Asociación de Canalistas Sociedad del Canal de Maipo
Une structure de droit privée née avec le Code de l’eau chilien, puis une filiale boursière : l’ensemble qui relie Asociación de Canalistas Sociedad del Canal de Maipo à Eléctrica Puntilla incarne l’hypothèque politique du « vert » lorsque le débit négocie tout — irrigation, ville, courant — dans un bassin où la communauté d’irrigation et les autorités…
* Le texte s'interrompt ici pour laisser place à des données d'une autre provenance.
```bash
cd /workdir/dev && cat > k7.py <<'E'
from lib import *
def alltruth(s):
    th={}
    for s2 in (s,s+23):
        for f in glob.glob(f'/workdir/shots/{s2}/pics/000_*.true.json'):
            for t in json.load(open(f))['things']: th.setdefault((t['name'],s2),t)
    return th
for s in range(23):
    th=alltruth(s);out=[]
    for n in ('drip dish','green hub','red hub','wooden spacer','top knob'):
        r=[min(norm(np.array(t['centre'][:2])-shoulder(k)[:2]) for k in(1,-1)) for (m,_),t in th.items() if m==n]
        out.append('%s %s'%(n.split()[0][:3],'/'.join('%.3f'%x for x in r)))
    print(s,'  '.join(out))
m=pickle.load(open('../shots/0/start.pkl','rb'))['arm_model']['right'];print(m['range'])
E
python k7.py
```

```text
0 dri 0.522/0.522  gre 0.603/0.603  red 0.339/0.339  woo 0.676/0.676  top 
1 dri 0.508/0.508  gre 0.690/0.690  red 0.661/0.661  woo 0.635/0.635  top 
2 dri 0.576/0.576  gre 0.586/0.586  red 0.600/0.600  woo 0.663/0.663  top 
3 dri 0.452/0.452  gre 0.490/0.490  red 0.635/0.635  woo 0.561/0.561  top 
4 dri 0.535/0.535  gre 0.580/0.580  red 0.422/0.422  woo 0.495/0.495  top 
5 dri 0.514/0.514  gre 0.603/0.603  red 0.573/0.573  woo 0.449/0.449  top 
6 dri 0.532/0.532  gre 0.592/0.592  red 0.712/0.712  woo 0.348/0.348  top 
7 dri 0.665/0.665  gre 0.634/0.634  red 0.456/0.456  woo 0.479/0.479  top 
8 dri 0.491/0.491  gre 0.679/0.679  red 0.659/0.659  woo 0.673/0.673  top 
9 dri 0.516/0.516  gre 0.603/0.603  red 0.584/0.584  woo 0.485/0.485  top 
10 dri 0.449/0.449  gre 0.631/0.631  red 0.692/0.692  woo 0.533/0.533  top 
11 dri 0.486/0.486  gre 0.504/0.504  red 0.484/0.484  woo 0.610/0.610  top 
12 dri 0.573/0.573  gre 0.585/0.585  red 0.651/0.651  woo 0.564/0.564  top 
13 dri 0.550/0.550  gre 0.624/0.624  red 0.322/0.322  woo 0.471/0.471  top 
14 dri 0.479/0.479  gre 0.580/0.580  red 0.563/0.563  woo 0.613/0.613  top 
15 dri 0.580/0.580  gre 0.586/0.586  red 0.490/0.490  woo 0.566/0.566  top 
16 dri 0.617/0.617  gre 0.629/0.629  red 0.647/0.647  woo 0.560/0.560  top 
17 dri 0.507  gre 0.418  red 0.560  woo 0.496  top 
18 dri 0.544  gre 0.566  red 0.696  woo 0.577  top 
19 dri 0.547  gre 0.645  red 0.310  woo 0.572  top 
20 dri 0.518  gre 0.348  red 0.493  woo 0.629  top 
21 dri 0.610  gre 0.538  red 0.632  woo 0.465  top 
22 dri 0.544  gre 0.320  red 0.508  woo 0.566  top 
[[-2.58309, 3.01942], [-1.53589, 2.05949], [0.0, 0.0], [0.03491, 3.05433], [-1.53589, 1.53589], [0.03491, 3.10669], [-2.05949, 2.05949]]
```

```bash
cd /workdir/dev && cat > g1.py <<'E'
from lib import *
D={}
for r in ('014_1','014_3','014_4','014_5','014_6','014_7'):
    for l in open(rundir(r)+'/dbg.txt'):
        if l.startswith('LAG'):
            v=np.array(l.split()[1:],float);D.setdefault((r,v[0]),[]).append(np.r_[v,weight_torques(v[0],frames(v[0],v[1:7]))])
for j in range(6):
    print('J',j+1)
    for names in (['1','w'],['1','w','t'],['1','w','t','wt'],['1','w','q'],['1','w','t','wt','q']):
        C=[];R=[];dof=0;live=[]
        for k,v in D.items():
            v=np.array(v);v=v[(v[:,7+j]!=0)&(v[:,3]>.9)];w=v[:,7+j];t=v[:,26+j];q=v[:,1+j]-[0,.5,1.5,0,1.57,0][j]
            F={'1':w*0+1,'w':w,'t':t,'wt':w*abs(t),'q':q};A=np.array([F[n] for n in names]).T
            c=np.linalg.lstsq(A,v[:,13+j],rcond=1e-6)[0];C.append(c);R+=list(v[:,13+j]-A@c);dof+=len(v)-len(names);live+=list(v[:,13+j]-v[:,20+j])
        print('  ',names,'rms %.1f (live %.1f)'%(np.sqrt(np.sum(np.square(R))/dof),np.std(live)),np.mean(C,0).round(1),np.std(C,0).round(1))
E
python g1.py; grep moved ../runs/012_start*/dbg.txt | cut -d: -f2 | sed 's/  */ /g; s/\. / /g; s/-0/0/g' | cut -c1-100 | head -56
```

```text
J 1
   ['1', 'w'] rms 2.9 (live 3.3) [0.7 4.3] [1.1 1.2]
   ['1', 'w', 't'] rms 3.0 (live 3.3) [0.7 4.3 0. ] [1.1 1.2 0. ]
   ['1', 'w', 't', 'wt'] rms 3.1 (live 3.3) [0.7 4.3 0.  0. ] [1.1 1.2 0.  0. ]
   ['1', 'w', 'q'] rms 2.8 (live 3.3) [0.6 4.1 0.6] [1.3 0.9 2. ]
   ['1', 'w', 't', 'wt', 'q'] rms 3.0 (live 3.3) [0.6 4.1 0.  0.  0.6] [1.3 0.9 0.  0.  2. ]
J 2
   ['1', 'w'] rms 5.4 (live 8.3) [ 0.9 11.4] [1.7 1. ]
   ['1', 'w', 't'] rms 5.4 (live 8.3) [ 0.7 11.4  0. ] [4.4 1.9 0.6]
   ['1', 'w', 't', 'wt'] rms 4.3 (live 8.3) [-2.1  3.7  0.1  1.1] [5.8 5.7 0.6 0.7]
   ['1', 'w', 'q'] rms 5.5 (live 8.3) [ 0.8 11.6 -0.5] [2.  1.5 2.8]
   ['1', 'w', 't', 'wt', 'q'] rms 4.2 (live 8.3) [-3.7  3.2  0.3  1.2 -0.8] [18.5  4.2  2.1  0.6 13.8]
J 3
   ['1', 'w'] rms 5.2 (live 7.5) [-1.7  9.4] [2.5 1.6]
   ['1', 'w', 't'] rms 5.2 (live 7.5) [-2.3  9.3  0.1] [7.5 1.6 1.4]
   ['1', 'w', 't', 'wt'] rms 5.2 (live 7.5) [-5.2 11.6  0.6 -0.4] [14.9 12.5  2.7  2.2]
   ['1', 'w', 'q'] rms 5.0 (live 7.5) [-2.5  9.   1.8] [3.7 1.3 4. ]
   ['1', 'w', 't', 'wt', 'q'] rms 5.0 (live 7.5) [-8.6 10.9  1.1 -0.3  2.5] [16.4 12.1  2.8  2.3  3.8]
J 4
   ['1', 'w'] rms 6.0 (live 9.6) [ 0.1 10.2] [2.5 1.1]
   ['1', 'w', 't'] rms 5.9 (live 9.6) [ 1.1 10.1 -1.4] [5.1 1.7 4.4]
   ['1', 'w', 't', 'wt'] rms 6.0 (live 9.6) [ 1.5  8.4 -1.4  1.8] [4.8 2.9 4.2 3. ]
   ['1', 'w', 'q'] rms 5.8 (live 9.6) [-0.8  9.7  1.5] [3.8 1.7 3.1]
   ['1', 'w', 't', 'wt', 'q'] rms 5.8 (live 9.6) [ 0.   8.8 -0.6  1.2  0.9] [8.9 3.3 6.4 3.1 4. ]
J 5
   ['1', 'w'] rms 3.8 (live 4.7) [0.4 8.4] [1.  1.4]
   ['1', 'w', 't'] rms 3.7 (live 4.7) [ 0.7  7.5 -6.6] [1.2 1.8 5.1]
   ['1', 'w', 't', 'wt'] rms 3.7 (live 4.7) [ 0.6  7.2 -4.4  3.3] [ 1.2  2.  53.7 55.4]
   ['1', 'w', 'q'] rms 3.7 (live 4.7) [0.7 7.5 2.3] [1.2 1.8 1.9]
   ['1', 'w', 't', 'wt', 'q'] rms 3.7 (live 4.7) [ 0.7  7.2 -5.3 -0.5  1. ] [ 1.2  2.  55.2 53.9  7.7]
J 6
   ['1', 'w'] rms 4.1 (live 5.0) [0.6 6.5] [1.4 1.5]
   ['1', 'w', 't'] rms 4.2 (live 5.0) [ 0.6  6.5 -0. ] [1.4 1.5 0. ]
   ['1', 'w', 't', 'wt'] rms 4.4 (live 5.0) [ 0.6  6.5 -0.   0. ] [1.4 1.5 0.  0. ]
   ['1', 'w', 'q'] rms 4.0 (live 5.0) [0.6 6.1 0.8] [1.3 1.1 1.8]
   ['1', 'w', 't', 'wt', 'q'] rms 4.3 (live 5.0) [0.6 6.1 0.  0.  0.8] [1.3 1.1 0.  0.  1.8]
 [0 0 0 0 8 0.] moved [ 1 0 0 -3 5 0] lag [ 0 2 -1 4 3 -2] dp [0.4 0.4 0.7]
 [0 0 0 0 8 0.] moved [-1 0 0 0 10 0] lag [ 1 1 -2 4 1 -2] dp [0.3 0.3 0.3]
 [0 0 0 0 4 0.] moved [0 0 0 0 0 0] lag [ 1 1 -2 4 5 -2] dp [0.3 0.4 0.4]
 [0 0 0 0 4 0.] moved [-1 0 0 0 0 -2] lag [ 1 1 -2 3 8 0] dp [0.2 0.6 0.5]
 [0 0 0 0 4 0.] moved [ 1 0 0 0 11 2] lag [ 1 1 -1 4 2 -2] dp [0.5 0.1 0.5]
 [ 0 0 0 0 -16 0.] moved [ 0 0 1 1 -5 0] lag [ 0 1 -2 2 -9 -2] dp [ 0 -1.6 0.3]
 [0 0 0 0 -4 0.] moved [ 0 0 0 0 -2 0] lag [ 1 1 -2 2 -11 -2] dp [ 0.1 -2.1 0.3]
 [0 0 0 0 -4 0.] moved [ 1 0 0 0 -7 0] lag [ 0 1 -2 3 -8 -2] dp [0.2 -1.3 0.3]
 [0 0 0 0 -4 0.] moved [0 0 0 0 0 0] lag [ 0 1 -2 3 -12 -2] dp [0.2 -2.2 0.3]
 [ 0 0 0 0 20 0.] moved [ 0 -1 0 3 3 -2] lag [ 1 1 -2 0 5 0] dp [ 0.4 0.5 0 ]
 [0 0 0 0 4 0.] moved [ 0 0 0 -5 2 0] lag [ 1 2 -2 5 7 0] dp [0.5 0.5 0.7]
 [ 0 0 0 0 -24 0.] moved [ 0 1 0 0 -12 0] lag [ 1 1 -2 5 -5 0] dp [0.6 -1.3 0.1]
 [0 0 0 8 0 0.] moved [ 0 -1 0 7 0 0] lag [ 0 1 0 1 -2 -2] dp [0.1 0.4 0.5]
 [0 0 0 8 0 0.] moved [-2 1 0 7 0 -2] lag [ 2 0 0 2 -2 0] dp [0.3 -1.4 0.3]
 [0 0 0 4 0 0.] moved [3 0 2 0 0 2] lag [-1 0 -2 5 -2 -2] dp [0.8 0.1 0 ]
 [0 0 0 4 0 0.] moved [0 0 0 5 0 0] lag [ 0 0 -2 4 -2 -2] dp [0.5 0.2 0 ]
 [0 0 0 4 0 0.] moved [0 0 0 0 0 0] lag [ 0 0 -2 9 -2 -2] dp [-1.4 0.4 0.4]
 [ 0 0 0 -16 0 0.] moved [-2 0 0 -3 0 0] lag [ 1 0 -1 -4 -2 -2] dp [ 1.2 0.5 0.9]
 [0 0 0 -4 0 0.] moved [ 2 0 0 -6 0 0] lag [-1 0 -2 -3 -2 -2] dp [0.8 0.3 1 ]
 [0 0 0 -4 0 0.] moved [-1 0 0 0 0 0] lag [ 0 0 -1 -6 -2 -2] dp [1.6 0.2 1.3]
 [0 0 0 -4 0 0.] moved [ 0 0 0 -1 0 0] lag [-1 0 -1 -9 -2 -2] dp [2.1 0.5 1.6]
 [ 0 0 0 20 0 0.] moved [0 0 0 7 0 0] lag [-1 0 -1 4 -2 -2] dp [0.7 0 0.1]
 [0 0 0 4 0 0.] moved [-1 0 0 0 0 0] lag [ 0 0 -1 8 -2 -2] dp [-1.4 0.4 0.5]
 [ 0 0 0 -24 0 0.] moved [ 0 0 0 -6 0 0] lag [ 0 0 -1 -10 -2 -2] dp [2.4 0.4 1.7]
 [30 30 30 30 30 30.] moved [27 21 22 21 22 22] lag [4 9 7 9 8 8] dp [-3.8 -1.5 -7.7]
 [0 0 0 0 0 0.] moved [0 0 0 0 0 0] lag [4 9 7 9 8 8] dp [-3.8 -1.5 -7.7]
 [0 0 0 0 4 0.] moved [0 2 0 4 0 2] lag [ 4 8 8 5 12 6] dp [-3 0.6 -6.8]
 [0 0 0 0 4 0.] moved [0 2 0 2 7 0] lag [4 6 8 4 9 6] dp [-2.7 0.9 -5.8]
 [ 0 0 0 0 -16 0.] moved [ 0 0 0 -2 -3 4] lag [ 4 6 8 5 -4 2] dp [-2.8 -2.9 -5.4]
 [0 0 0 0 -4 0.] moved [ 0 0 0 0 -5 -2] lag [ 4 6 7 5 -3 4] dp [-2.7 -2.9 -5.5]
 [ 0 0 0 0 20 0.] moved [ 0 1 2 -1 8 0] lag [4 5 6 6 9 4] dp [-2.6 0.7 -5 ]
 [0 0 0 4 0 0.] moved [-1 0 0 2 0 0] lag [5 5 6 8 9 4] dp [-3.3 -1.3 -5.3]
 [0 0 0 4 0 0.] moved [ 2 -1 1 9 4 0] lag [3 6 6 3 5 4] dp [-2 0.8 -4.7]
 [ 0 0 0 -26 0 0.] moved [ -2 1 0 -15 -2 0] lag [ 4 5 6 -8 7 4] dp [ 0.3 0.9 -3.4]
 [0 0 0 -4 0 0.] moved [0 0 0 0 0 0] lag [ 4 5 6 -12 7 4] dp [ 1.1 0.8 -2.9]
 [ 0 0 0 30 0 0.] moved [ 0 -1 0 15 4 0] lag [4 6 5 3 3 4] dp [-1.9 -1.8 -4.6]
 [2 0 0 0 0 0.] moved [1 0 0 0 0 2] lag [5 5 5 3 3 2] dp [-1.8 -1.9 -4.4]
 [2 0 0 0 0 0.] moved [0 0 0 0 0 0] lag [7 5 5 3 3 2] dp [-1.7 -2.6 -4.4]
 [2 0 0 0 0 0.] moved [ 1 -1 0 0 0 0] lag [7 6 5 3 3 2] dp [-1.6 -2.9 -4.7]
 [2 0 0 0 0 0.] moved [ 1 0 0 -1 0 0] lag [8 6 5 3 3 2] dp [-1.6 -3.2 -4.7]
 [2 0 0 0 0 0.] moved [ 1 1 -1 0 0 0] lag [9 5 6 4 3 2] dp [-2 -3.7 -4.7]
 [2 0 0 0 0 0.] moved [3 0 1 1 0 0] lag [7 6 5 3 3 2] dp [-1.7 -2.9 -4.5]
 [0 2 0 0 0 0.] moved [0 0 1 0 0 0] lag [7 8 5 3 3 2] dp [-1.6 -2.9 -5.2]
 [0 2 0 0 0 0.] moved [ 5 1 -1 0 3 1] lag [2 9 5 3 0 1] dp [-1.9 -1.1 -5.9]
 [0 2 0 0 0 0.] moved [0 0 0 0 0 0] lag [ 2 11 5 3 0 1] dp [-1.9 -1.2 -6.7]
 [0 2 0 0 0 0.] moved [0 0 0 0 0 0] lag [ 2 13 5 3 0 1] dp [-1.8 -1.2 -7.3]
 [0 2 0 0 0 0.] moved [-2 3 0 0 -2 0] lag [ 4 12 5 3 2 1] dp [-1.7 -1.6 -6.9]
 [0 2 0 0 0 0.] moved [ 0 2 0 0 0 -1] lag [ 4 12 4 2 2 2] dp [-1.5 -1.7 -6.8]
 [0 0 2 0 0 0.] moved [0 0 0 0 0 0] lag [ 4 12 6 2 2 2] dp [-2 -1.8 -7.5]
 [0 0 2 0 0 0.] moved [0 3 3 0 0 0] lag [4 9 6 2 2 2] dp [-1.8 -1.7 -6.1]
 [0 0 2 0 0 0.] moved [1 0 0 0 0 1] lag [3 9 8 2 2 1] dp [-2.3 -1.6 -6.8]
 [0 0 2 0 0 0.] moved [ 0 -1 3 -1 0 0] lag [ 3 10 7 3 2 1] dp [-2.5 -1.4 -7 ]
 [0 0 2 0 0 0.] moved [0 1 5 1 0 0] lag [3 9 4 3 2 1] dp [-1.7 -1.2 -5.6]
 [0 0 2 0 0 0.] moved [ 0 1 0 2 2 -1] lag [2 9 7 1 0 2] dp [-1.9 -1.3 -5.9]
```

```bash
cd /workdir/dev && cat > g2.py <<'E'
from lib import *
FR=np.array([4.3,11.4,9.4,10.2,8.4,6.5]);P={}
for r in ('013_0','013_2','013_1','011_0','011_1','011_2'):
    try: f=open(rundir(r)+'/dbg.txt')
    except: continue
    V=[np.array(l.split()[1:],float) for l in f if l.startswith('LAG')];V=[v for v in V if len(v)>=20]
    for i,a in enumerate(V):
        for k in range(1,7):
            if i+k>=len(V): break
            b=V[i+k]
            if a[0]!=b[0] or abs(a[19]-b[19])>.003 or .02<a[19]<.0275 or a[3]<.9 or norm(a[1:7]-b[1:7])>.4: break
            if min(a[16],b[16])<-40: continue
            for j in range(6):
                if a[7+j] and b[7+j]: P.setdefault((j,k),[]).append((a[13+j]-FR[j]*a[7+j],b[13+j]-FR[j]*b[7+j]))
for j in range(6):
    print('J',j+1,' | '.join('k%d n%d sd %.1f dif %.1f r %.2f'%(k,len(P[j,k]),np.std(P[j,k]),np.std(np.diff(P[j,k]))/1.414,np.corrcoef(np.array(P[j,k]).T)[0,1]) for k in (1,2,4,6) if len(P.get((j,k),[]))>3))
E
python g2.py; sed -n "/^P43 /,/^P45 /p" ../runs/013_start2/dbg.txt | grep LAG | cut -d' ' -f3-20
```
À propos de Asociación de Canalistas Sociedad del Canal de Maipo
1. Modèle économique
L’entité visée par le titre correspond, selon les publications de marché et la documentation des canalistes, à l’actionnariat majoritaire (souvent évoqué autour de 80 % du capital, direct et indirect) d’Eléctrica Puntilla S.A., filiale cotée qui monétise des centrales hydroélectriques de pasada et un pipeline de développement sur le SIC (système interconnecté central). Les revenus consistent essentiellement à vendre de l’électricité renouvelable ; le risque opérationnel est celui du débit disponible et des contraintes de partage avec l’irrigation et l’alimentation en eau des agglomérations. Sur neuf mois clos au 30 septembre 2025, Puntilla affiche des revenus de 9 470,84 millions CLP contre 8 185,62 millions CLP un an plus tôt, et un bénéfice net de 3 279,94 millions CLP contre 2 346,21 millions CLP sur la même période 2024 (communiqué de résultats). L’effectif précis de la structure « Asociación de Canalistas… » n’a pas été trouvé dans les extraits publics consultés ; en revanche la Sociedad del Canal de Maipo indique un maillage de 308 km de canaux sur 29 communes de la région métropolitaine (présentation organisation), et des campagnes de maintenance mobilisant plus de 300 travailleurs pour la coupe annuelle (activités).
2. Impact réel
Le parc en service de Puntilla est annoncé à 45,7 MW répartis sur quatre centrales (Puntilla, Itata, Vertientes, El Llano), pour une production moyenne d’environ 222 GWh/an ; 136 MW supplémentaires sont en construction pour le projet Ñuble, visant 620 GWh/an (fiche centrales). Il s’agit d’hydroélectricité « bas carbone » au sens comptable énergétique, mais pas sans empreinte écosystémique : les débits réservés à l’environnement et la connectivité des cours d’eau restent le coeur du débat technique. Le complexe Florida (28,5 MW, 128 GWh/an, facteur de charge indiqué 56 %, actif depuis 1909) illustre la longue durée de l’outil (Nuestras centrales). PPE3 et les fiches ADEME ne s’appliquent pas directement au Chili ; le critère pertinent est la pression hydrique structurelle sur le Maipo, documentée par les instances de bassin, plus qu’un pourcentage d’EnR comparé à un marché européen.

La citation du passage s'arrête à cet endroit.